The film tells the evacuation of Dunkirk through three interwoven timelines running at different speeds — land (one week), sea (one day), air (one hour) — that converge at the climax. Christopher Nolan described his structural ambition:

"I wound up fragmenting the story into three different story lines that braid together, and broadly speaking that's land, sea and air." — Christopher Nolan, NPR (2017)

The Mole — one week on the beach

Tommy, a young British private, flees through the streets of Dunkirk as German leaflets fall around him. His unit is killed. He reaches the beach, where hundreds of thousands of soldiers wait in orderly lines stretching down to the water. He meets Gibson, a silent soldier burying a body in the sand.

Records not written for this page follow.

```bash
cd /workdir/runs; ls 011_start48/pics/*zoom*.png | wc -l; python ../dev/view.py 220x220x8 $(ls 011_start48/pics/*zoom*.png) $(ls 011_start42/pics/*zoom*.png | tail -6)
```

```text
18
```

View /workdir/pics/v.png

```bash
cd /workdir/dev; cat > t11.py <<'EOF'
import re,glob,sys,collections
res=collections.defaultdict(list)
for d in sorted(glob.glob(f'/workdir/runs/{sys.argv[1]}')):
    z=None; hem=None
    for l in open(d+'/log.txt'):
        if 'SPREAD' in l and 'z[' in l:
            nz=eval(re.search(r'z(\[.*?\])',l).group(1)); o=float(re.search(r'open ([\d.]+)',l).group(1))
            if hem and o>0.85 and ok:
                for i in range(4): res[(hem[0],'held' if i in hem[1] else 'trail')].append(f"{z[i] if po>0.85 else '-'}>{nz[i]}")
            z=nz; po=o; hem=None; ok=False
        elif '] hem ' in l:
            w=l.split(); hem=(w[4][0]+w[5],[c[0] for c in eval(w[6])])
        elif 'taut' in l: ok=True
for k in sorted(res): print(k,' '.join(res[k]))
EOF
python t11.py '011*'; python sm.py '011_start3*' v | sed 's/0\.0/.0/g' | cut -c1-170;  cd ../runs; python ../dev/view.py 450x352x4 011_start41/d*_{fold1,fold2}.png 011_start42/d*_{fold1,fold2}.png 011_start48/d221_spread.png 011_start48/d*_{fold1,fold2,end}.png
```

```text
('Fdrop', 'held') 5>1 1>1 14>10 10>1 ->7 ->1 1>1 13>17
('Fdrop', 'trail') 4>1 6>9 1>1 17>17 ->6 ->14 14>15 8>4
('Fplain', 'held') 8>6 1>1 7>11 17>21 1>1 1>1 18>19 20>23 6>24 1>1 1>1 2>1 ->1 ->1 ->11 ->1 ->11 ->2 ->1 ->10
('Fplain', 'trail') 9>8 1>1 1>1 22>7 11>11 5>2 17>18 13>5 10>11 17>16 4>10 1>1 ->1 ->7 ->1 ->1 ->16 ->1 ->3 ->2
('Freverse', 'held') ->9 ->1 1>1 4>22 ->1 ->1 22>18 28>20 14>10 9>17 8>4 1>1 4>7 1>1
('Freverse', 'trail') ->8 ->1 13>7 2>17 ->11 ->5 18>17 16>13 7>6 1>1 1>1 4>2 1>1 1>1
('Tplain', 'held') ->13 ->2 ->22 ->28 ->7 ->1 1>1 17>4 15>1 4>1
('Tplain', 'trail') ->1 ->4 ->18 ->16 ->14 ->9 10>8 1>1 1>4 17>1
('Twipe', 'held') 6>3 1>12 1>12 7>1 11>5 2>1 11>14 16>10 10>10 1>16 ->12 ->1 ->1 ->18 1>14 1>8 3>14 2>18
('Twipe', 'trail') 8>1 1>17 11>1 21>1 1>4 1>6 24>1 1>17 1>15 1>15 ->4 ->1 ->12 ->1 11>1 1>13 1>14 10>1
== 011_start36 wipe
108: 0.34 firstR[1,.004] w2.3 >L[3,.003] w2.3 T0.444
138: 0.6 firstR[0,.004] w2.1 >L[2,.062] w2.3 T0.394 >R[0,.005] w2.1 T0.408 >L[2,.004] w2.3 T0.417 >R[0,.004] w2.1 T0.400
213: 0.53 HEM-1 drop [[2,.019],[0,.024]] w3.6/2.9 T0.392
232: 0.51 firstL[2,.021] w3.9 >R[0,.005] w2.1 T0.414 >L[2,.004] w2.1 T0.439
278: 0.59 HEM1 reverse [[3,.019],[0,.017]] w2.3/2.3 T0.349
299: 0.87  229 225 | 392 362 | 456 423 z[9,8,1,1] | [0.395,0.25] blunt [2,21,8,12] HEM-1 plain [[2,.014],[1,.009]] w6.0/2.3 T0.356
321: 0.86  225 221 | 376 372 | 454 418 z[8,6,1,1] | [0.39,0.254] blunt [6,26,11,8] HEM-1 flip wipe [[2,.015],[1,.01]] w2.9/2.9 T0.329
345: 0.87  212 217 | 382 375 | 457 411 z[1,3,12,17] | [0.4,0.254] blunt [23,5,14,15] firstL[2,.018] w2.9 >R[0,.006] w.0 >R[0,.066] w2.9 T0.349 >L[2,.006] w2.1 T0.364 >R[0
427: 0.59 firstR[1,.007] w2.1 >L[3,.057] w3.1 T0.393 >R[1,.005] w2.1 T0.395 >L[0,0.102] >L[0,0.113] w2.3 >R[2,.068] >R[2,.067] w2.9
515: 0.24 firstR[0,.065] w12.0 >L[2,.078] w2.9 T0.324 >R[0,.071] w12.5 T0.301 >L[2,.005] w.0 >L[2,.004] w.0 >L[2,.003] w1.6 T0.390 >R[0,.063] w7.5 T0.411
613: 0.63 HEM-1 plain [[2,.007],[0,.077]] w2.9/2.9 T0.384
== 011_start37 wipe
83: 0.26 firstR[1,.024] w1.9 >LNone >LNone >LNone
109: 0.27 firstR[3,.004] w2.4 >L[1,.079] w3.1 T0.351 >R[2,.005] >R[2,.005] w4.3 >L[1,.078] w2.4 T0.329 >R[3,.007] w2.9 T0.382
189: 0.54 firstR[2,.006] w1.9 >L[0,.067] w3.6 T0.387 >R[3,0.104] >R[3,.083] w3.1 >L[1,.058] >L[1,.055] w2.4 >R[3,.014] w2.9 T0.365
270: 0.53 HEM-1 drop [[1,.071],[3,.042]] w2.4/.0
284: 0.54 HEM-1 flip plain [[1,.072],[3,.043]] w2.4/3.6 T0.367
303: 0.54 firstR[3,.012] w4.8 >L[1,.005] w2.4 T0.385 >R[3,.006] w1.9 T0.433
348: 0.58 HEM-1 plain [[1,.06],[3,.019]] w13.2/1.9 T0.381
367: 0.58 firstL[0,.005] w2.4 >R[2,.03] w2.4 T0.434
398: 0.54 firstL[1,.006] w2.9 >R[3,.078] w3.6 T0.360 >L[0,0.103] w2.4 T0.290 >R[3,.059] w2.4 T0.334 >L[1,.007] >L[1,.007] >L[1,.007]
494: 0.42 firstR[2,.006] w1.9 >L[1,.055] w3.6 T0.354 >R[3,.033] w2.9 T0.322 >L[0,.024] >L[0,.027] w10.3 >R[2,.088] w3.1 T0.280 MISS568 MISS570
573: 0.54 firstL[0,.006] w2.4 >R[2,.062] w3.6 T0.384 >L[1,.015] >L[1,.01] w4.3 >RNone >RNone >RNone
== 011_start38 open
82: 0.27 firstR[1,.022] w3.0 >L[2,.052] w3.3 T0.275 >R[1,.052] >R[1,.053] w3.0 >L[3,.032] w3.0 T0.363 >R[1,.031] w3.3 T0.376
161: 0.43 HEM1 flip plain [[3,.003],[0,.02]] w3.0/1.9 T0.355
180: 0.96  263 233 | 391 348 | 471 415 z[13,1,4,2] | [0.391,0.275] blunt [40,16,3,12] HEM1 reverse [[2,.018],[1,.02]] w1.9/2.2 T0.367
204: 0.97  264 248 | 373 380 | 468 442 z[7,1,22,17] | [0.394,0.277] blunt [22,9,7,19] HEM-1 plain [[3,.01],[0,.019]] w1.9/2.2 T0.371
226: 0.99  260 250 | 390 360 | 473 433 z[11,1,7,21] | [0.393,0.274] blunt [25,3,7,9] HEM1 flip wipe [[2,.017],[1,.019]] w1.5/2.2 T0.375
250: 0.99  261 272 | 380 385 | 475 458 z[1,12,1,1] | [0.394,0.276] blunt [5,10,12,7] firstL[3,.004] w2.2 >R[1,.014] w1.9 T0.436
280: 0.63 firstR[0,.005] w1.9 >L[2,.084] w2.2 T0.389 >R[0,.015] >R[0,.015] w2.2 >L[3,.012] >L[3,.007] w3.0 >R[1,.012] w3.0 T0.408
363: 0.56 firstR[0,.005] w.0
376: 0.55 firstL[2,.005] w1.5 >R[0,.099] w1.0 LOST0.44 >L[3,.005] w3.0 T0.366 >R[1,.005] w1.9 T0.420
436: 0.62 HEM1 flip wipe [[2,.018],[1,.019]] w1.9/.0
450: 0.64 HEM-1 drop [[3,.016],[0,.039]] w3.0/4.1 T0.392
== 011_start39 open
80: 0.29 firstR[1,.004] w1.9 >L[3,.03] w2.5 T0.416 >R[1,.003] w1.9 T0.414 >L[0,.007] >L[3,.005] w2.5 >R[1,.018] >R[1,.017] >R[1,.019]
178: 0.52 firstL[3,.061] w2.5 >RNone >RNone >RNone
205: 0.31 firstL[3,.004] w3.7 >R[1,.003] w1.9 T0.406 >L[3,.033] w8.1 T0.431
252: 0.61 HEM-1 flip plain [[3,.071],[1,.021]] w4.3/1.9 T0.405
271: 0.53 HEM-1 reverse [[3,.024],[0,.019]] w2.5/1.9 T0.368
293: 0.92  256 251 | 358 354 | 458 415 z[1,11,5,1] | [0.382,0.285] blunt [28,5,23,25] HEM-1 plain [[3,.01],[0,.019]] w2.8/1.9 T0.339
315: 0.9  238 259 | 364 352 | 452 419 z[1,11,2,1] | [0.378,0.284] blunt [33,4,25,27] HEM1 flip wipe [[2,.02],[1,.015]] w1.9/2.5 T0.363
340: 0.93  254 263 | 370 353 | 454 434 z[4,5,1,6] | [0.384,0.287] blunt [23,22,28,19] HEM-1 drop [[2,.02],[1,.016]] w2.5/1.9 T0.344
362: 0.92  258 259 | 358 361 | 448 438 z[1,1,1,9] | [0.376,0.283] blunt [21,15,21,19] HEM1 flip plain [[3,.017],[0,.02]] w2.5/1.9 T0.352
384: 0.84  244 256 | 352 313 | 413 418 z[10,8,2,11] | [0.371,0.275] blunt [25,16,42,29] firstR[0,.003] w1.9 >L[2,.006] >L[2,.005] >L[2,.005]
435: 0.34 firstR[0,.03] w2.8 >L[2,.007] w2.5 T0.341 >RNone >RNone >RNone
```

Tommy and Gibson carry a wounded man on a stretcher to a hospital ship at the mole — the long stone breakwater that serves as the only viable embarkation point. Commander Bolton and Colonel Winnant oversee the evacuation from the mole's end, watching the queues and counting ships. A Luftwaffe bombing run sinks the hospital ship; Tommy and Gibson survive by hiding beneath the pier.

They attach themselves to a group of Highlanders, including Alex, and board a destroyer. A torpedo strikes the destroyer and it capsizes. Gibson pulls Tommy through a porthole. They swim free, coated in oil. Back on the beach, they find a grounded Dutch trawler in the tidal flats and hide inside with other soldiers, waiting for the tide to rise and float them out. German soldiers begin using the trawler's hull for target practice. As water floods in through bullet holes, Alex accuses Gibson of being a German spy. Gibson is revealed to be French — he took the identity of the dead soldier he was burying at the start. When the trawler finally floats free, Gibson becomes entangled in a chain below decks and drowns.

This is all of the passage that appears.